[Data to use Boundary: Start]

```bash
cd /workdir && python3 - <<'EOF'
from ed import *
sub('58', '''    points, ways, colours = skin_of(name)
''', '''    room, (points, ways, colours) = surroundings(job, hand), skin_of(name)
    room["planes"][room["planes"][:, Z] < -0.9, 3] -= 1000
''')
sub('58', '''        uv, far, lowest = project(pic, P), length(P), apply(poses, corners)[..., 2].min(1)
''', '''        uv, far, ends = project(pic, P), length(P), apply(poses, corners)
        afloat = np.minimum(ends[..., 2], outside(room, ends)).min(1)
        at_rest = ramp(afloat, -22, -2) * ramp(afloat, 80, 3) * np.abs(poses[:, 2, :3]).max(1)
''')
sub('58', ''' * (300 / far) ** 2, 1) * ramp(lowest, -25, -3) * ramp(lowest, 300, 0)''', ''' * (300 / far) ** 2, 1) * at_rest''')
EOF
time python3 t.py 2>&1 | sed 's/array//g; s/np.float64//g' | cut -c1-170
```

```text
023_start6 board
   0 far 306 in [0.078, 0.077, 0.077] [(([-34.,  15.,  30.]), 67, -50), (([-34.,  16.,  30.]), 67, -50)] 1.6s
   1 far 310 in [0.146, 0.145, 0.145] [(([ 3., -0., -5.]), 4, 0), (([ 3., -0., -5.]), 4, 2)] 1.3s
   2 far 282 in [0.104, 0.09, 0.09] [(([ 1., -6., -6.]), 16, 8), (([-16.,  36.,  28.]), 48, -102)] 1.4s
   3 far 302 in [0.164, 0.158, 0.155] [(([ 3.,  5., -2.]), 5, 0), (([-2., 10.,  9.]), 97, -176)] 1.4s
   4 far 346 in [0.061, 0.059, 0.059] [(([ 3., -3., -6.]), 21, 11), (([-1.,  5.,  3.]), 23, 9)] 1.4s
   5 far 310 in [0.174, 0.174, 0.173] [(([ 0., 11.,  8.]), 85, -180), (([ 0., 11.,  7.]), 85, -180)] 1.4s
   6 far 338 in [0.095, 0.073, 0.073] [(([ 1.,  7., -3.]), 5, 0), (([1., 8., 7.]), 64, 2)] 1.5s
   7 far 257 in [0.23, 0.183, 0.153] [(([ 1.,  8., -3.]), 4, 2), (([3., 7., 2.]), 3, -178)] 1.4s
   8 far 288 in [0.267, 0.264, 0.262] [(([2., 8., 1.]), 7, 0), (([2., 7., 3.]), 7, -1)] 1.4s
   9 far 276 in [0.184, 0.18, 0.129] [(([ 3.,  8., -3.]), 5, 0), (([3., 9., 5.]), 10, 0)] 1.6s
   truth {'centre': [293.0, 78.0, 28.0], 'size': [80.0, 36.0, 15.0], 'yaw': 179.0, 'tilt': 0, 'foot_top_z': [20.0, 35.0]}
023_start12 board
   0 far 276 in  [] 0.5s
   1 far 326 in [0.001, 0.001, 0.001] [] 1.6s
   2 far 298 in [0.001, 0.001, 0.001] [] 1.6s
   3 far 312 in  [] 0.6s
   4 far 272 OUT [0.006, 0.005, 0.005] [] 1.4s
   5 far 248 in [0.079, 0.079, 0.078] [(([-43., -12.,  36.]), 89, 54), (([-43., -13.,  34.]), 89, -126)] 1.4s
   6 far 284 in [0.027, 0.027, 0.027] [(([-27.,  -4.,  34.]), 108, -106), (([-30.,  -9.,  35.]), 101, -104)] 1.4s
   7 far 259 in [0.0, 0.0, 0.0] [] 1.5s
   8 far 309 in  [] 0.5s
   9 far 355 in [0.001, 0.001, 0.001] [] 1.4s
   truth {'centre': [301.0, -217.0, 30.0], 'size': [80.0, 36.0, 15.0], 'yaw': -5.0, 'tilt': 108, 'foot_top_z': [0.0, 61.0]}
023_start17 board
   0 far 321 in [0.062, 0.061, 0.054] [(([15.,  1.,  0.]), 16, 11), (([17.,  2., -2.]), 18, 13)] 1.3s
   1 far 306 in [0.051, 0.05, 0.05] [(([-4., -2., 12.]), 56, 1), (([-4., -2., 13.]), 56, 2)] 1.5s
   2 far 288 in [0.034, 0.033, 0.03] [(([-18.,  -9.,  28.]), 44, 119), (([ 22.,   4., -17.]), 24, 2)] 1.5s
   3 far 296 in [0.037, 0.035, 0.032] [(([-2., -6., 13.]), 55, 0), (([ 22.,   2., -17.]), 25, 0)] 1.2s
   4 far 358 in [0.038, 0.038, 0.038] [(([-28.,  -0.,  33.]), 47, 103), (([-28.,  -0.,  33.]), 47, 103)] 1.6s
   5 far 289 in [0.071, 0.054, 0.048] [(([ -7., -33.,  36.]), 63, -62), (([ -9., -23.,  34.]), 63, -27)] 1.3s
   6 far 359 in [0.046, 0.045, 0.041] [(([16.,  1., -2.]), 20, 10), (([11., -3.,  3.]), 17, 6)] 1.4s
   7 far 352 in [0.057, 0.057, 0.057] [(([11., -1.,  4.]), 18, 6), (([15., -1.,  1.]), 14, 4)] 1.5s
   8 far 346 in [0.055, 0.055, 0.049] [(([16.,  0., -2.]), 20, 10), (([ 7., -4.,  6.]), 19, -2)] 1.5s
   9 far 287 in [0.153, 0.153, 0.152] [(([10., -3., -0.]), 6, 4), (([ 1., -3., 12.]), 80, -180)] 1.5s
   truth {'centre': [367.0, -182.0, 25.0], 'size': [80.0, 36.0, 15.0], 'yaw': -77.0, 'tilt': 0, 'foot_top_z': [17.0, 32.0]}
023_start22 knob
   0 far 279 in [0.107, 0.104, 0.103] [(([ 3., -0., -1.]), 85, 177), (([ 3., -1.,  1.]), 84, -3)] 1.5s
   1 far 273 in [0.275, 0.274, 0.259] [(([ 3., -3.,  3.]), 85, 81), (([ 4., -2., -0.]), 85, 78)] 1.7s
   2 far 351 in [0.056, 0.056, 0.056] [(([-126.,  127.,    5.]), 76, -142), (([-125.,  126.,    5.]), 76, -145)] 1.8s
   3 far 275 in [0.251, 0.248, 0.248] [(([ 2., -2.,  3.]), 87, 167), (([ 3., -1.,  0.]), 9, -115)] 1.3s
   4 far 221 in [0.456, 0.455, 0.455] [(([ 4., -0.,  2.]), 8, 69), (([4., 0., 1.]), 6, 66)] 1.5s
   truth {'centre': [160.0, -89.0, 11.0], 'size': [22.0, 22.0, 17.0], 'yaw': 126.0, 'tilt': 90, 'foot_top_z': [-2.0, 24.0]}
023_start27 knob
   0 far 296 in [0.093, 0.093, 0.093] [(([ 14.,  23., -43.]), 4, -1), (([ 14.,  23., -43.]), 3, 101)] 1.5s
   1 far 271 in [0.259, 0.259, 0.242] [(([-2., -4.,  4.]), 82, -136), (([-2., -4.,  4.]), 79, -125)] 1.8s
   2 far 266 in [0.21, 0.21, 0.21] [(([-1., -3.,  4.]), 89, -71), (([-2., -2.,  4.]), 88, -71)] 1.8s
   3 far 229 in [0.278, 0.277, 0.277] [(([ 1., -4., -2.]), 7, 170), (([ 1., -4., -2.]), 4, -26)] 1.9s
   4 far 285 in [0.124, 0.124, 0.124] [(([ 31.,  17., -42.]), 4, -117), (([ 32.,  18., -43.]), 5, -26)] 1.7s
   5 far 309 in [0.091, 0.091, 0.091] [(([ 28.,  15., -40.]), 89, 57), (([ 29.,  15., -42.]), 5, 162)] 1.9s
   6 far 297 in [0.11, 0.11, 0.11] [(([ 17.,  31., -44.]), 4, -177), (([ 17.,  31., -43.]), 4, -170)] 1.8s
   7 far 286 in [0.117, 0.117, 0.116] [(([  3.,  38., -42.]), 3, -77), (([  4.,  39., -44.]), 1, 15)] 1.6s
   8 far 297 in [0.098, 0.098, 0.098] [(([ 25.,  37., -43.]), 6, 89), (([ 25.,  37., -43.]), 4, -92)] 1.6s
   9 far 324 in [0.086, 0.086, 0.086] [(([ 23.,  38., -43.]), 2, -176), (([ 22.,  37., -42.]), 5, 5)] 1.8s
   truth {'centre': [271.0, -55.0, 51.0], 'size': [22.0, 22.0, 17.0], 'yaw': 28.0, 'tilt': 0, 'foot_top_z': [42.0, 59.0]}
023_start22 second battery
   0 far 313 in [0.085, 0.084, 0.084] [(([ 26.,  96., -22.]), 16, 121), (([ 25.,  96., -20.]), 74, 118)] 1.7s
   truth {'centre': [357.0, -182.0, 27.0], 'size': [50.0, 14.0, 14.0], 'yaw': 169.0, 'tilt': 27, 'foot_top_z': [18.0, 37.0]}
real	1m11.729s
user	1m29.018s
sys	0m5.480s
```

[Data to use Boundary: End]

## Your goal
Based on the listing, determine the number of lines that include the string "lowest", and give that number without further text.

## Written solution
2